Elizabeth T. Gray, Jr. is a poet, and a translator of Persian and Tibetan literature. She is also an expert in complex negotiation and the formation and management of strategic alliances and other forms of inter-organizational collaboration.
Biography
Poet - Translator - Consultant
Poetry
Ms. Gray’s long poem Salient, which draws on British World War I military materials and Tibetan rituals of protective magic, was published by New Directions in May 2020. Her book-length sequence of poems, Series | India, was published by Four Way Books in April 2015. Other work has appeared in The Paris Review, Little Star, Talisman, Paris Lit Up, Hyperallergic, Dispatches from the Poetry Wars, Best New Poets 2012, Poetry International, The Harvard Review, The New Orleans Review, The New England Review and other publications. The Process Series, at the University of North Carolina at Chapel Hill, selected poems from Salient for the development of Geomancy, a multi-media performance in February 2015. She has served as a Guest Editor for Epiphany magazine and for The New Haven Review, and as a consultant to and Board member of various literary journals and organizations.
Translations
Ms. Gray has lived and studied extensively in the Middle East and South Asia. Wine and Prayer: Eighty Ghazals from the Diwan of Hafiz of Shiraz, a revised and expanded edition of her translations of Iran’s major mystical poet, Hafiz-i Shirazi (d. 1389), was published in 2019 by White Cloud Press. The translations are widely cited and have been favorably reviewed in both academic and literary circles. In concert with Iranian musicians, she has performed Hafiz’s work in multiple venues and produced a CD. Her translations of Forough Farrokhzad (1934-1967) were published by New Directions in 2022. Other translations of contemporary Iranian poetry can be found in Iran: Poems of Dissent, Mantis (Stanford University), and Modern Poetry in Translation. Ms. Gray has worked with Professor Siddiq Wahid on his translations of a lower-Ladakhi oral version of Tibet’s primary folk epic, King Kesar of Ling.
Corporate Consulting
As an advisor and facilitator Ms. Gray has helped launch, manage, and fix relationships between and among global and domestic corporations, partnerships, professional service firms, large and small non-profit organizations, regulatory agencies, and national and local governments. Much of this work includes intense focus on the intra-organizational dynamics—the internal negotiations—on which external success depends.

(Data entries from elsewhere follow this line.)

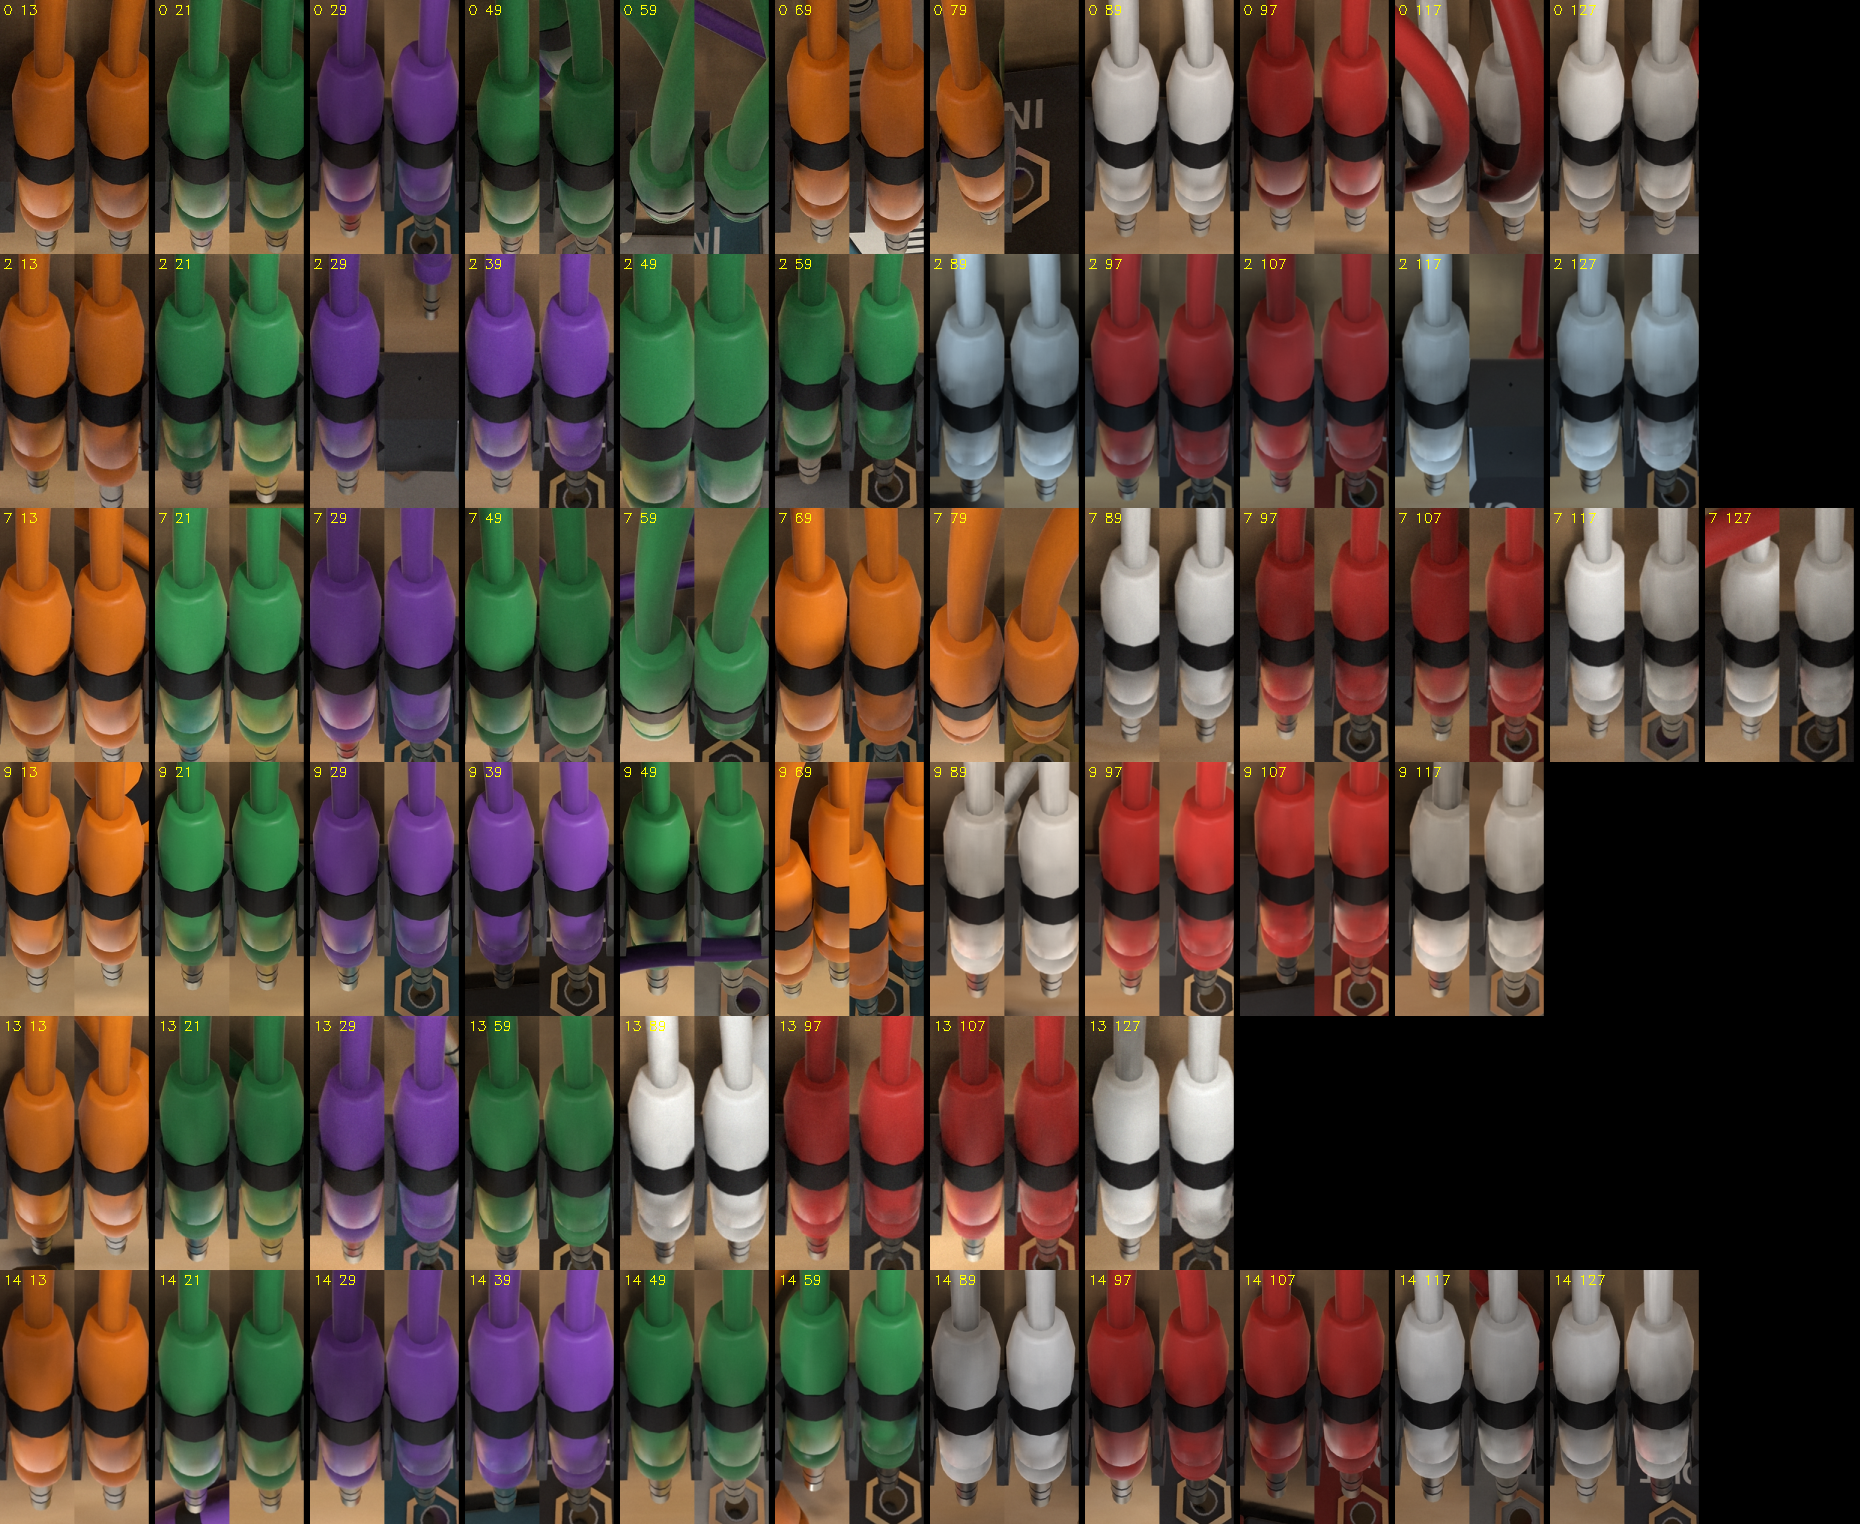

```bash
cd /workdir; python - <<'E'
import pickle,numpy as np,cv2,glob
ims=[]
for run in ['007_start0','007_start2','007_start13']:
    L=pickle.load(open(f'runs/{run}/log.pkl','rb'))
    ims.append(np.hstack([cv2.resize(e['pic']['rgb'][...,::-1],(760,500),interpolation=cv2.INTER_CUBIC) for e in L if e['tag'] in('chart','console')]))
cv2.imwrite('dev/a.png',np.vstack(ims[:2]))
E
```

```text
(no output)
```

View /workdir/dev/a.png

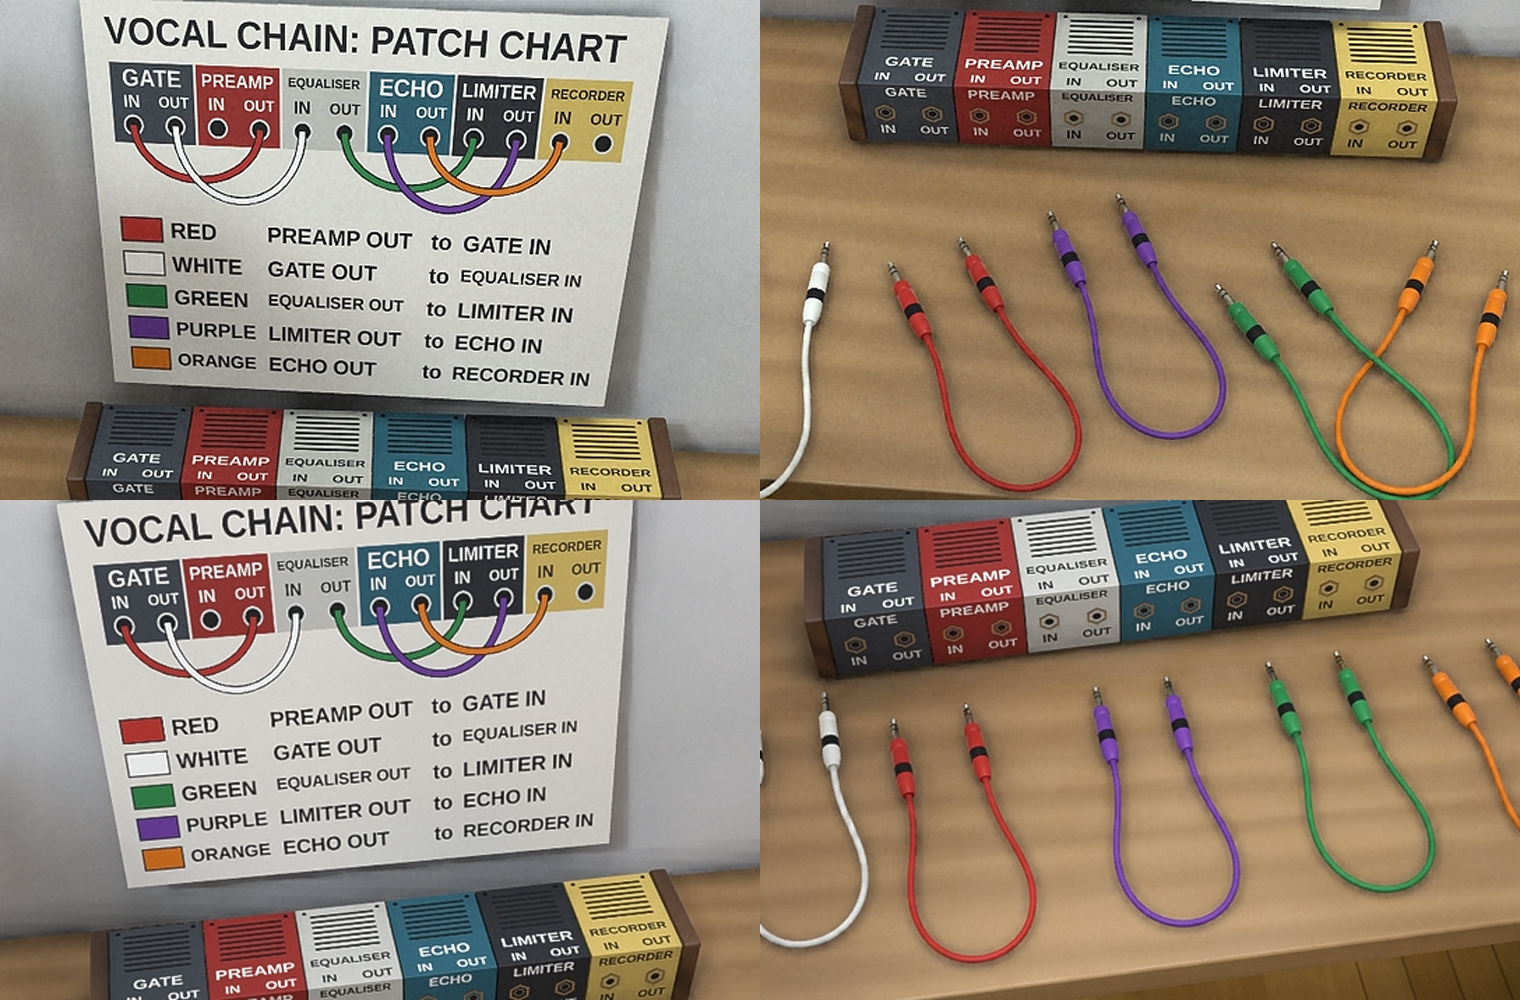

Illustrative clients have included IBM, Eastman Kodak, Itochu (Japan), Stanford University, the University of Auckland (New Zealand), Ericsson, Fonterra, Commerzbank, Deutche Bank, the State of Florida, Reuters, the Port Authority of New York and New Jersey, and the United States Navy. Each of these engagements involve various types of relationships, and often dealt with an array of issues—finance, operations, technology, the environment, regulatory matters, and relations with local stakeholders. Recent work has focused on the challenges facing corporations as they manage relationships with stakeholders in frontier or post-conflict environments.
Firms and Affiliations
Ms. Gray was founding President and CEO of Conflict Management, Inc., co-founded in 1984 with Harvard Law School Professor Roger Fisher, Director of the Harvard Negotiation Project and co-author of Getting to YES: Negotiating Agreement Without Giving In, the international best-selling book on negotiation. The firm focused on the process by which individuals and organizations deal with differences in complex settings. She also co-founded Conflict Management Group, a 501(c)(3) corporation focused on achieving practical progress in intense and protracted conflicts around the world. In 1999, Ms. Gray founded Alliance Management Partners LLC, a consulting firm that helped clients to optimize the value of complex technology-related alliances.
With several colleagues from the Wharton School of the University of Pennsylvania, she has assisted large clients with the development of scenarios and strategic plans, primarily focused on the Middle East and the Former Soviet Union. As a Senior Fellow at the Center for Global Strategy for Knowledge-Intensive Organizations at Wharton, she engaged in research and advisory work that assists corporations in enhancing their ability to work with local governments in emerging markets, developing countries, and post-conflict societies. As an independent consultant her work continues to focus on improving outcomes for decision-makers, corporations, non-profits, and their stakeholders.
Studies and Service
Ms. Gray has a B. A. with high honors from Radcliffe College, Harvard University and a J. D. with honors from Harvard Law School. She received her M. F. A. from Warren Wilson College’s Program for Writers in 2009.
She also studied at the University of Aligarh, India; and at both the Imperial Iranian Academy of Philosophy in Tehran and the University of Isfahan, in Iran.
She served as Chair of the Board of the Iran Human Rights Documentation Center (New Haven, CT) and as Chair of The Beloit Poetry Journal Foundation (Portland, ME). She serves as Corporate Secretary and Director of Friends of Writers (Marshfield, VT) and of Kimbilio (St. Louis, MO), and as Director of the Center for Human Rights and Democracy for Iran, a project of the Abdorrahman Boroumand Center (Washington, DC).